Festival d’Avignon 65e édition
Sur le concept du visage du fils de Dieu de Romeo Castellucci
Hommes sans Dieu
Ce spectacle est une énigme. Puissante, troublante, dérangeante. Avec cette mise en scène au titre tellement étrange, Romeo Castellucci nous met en face de la condition humaine, dans toute sa nudité. Ce parti pris peut heurter, se révéler même insupportable soulevant l’éternelle question du réalisme le plus cru. A chacun de fixer ses propres limites. Faut-il tout montrer au théâtre ? Oui, dès lors qu’ici, la frontière du mauvais goût n’est pas franchie. Pas de complaisance, non plus. Pourquoi faudrait-il cacher les entrailles de l’homme si l’on cherche à le comprendre ?
Après Purgatorio, présenté à Avignon en 2008, le metteur en scène italien prolonge cette réflexion fondamentale. Là encore, un père et un fils dans un décor d’intérieur moderne plutôt aisé qui tisse un lien entre les deux spectacles. Dans Purgatorio, le père entretenait un rapport trouble, entre affection et domination criminelle, sur son jeune fils, sans que le metteur en scène ne mette un terme à l’interrogation du spectateur. Ici, le fils devient à proprement parler le père de son père, un homme atteint par la vieillesse et la déchéance au point de se souiller. Le vieil homme humilié est pris en charge par son fils qui le nettoie, comme on vient en aide à un enfant qui n’est pas encore propre. L’épreuve, accompagnée d’une odeur pestilentielle qui se répand dans la salle, parmi le public, se répète à deux reprises, sous le regard d’un immense Christ –celui d’Antonello de Messine, dont le visage aux traits fins barre le fond de scène. Malgré la colère et le découragement, le fils aime toujours son père. Mais le père pleure seul sur son lit, déchiré par la douleur et la honte. « Père, pourquoi m’as-tu abandonné ? », disait le Christ sur la croix. Ici, ce serait plutôt : « Fils, pourquoi m’abandonnes-tu ? »

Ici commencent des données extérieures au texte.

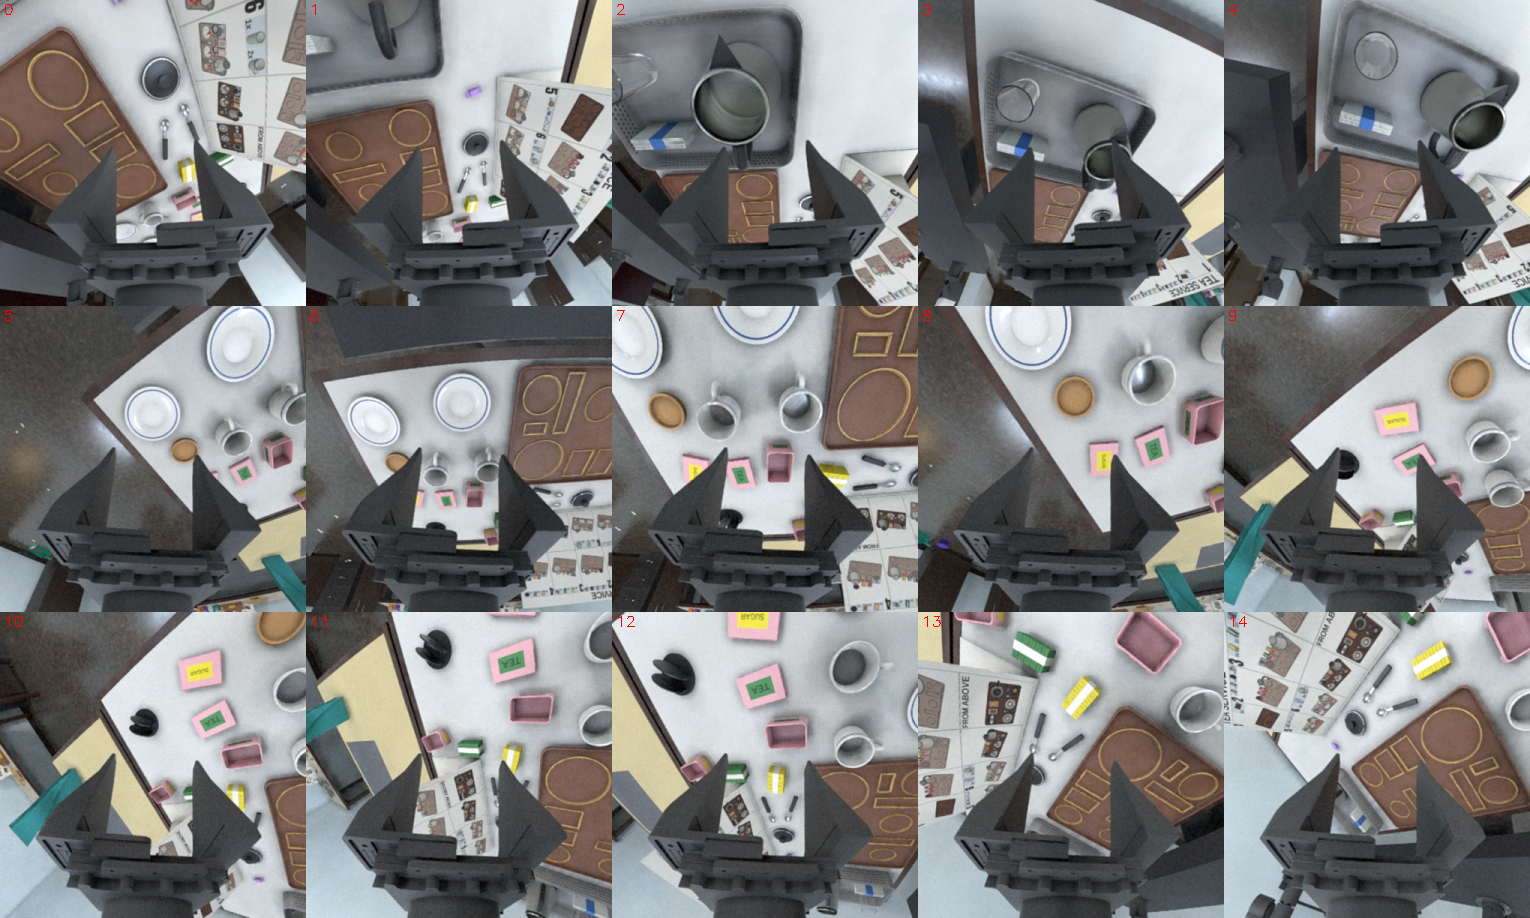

C’est le cri de l’humanité tout entière que Castellucci fait entendre, sans que l’on sache bien à qui il s’adresse. Sans doute à ce fils de Dieu. « Tu n’es pas mon berger » est-il inscrit à la fin du spectacle. Castellucci scelle-t-il la question de la foi ? Pas si sûr. Mais à quoi l’homme peut-il se raccrocher ? Peut-être à l’affection que déploie le fils à l’égard de son père, sans que cela n’efface sa solitude. Sentiment déchirant qui renvoie chacun à lui-même. C’est le propre des grandes œuvres.
Sur le concept du visage du fils de Dieu. Conception et lumière : Romeo Castellucci. Musique Scott Gibbons. Conception et réalisation des objets Istvan Zimmermann, Giovanna Amoroso. Avec Gianni Plazzi, Sergio Scarlatella et les enfants. Durée : 1 h.
A Paris, au Théâtre de la Ville du 20 au 30 octobre 2011, puis au 104 du 2 au 4 novembre 2011.